JAKARTA (TEROPONGSENAYAN)-Ekonom Indef Dradjad H Wibowo menyatakan edukasi publik menjadi salah satu kunci penting untuk membantu ekonomi pulih lebih cepat. Ia tidak setuju anggaran besar justru dipakai untuk menjalankan program Kartu Prakerja.
"Daripada uang dihambur-hamburkan untuk Prakerja, uangnya digunakan untuk edukasi publik melalui TV, Youtube, media. Efeknya bagus, di satu sisi membantu media, di sisi lain masyarakat akan bisa mengerti tentang Covid-19 ini," kata Dradjad dalam konferensi video, Jumat (19/6/2020).
Dradjad menilai, saat ini masyarakat justru banyak belajar dari informasi yang diterima melalui pesan daring (WhatsApp).
Ia memberi contoh di Singapura, masyarakat diajari dari hal-hal terkecil dan sering ditemui, seperti cara mengurangi risiko Covid-19 saat membeli makanan, menggunakan masker yang benar, hal apa yang perlu dilakukan jika terpaksa membawa anak ke luar rumah, hal apa yang akan dilakukan ibu hamil jika terpaksa kontrol ke rumah sakit, dan sebagainya.
"Jadi public spending untuk edukasi itu dampak ekonominya ada, dan dampak kesehatannya bagus mengurangi yang terinfeksi. Bisa pakai animasi yang cantik. Kalau sekarang orang belajarnya dari informasi yang ggak karu-karuan di medsos," ujar Dradjad.
Menurut dia, pakar kesehatan mesti banyak hadir di muka publik, mulai dari menteri kesehatan hingga dokter-dokter yang ahli di bidangnya alih-alih tokoh dari kalangan elit politik yang bukan ilmunya.

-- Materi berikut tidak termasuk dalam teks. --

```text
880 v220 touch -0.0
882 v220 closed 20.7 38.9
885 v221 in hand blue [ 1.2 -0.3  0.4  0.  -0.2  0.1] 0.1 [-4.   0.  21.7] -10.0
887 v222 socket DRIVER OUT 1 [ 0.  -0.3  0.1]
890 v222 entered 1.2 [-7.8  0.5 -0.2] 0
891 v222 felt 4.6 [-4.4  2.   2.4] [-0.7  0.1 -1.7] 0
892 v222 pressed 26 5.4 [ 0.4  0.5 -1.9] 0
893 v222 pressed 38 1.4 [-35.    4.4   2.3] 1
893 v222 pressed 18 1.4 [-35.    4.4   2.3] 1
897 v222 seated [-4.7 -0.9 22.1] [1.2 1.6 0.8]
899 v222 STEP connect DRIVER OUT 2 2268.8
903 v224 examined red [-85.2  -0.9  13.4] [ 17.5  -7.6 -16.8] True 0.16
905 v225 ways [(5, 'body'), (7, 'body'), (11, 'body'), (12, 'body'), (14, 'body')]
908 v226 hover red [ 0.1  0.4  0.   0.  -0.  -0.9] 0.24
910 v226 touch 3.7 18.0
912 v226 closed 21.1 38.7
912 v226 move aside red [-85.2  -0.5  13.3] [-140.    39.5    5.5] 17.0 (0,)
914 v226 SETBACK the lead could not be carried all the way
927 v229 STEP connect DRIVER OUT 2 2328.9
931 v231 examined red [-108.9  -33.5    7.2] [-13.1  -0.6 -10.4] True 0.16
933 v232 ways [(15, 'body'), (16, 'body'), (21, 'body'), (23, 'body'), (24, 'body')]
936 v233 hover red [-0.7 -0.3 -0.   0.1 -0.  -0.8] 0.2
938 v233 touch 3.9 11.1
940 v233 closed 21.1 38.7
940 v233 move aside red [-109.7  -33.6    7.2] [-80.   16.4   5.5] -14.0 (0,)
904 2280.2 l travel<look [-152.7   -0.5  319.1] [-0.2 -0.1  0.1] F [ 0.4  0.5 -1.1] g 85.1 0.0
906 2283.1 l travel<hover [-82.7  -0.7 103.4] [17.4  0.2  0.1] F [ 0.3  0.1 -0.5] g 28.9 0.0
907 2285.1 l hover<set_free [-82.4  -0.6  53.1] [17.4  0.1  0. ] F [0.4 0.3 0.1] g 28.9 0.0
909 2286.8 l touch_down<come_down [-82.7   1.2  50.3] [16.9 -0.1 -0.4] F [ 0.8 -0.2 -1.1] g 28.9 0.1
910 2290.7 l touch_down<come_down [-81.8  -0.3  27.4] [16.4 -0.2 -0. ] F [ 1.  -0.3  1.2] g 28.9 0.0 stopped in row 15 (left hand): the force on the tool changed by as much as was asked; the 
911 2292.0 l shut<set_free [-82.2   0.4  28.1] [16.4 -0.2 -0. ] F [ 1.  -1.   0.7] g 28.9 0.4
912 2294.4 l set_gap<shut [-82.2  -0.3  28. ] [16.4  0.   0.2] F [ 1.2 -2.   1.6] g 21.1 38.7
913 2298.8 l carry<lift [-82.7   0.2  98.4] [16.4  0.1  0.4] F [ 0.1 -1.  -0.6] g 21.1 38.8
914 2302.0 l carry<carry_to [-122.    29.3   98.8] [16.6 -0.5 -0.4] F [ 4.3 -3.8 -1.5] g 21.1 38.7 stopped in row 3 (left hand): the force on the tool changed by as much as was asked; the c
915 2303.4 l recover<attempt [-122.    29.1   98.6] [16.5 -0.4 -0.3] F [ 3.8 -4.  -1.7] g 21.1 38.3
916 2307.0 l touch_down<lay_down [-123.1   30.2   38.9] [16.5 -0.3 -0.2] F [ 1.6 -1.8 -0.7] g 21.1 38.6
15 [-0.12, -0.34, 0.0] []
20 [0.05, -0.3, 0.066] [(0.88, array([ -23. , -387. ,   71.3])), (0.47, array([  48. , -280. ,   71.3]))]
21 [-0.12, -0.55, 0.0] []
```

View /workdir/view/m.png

"Poin saya adalah, yang banyak tampil di depan adalah mereka yang ada di kesehatan, menkes, dokter ahli, jangan lagi politisi, DPR, karena ilmunya yang sama-sama cekaknya,"
Temuan KPK
Komisi Pemberantasan Korupsi (KPK) menyurati masalah dalam Program Kartu Prakerja ke Kementerian Koordinator Bidang Perekonomian. Ditandatangani Ketua KPK Firli Bahuri, surat itu dikirimkan pada 2 Juni 2020 kepada Menteri Koordinator Bidang Perekonomian Airlangga Hartarto.
KPK menemukan fakta bahwa sebagian besar peserta yang diterima oleh program Prakerja ternyata bukan mereka yang disasar Kementerian Tenaga Kerja dan BP Jamsostek. KPK menyebut dari 1,7 juta pekerja dalam daftar Kementerian Tenaga Kerja dan BP Jamsostek, hanya sekitar 143 ribu orang yang diterima di program Prakerja. Sedangkan lebih dari 9 juta peserta yang diterima program Prakerja lainnya bukan yang disasar oleh program itu.
Pada tahap pendaftaran ini, KPK juga menemukan pemborosan, yaitu pengadaan fitur face recognition sebesar Rp 30 miliar.
Untuk aspek kemitraan, KPK menemukan bahwa penunjukan delapan mitra penyedia layanan pelatihan tidak melalui mekanisme pengadaan barang dan jasa pemerintah. KPK juga menemukan adanya konflik kepentingan pada lima platform digital dengan lembaga penyedia pelatihan.
Dari segi materi, KPK menilai hanya 24 persen dari total 1.895 pelatihan yang layak. Dari 1.895 pelatihan yang diadakan, hanya 13 persen yang dinilai layak dilakukan melalui metode daring.
KPK merekomendasikan agar penerimaan peserta Kartu Prakerja gelombang keempat dihentikan sementara untuk dievaluasi.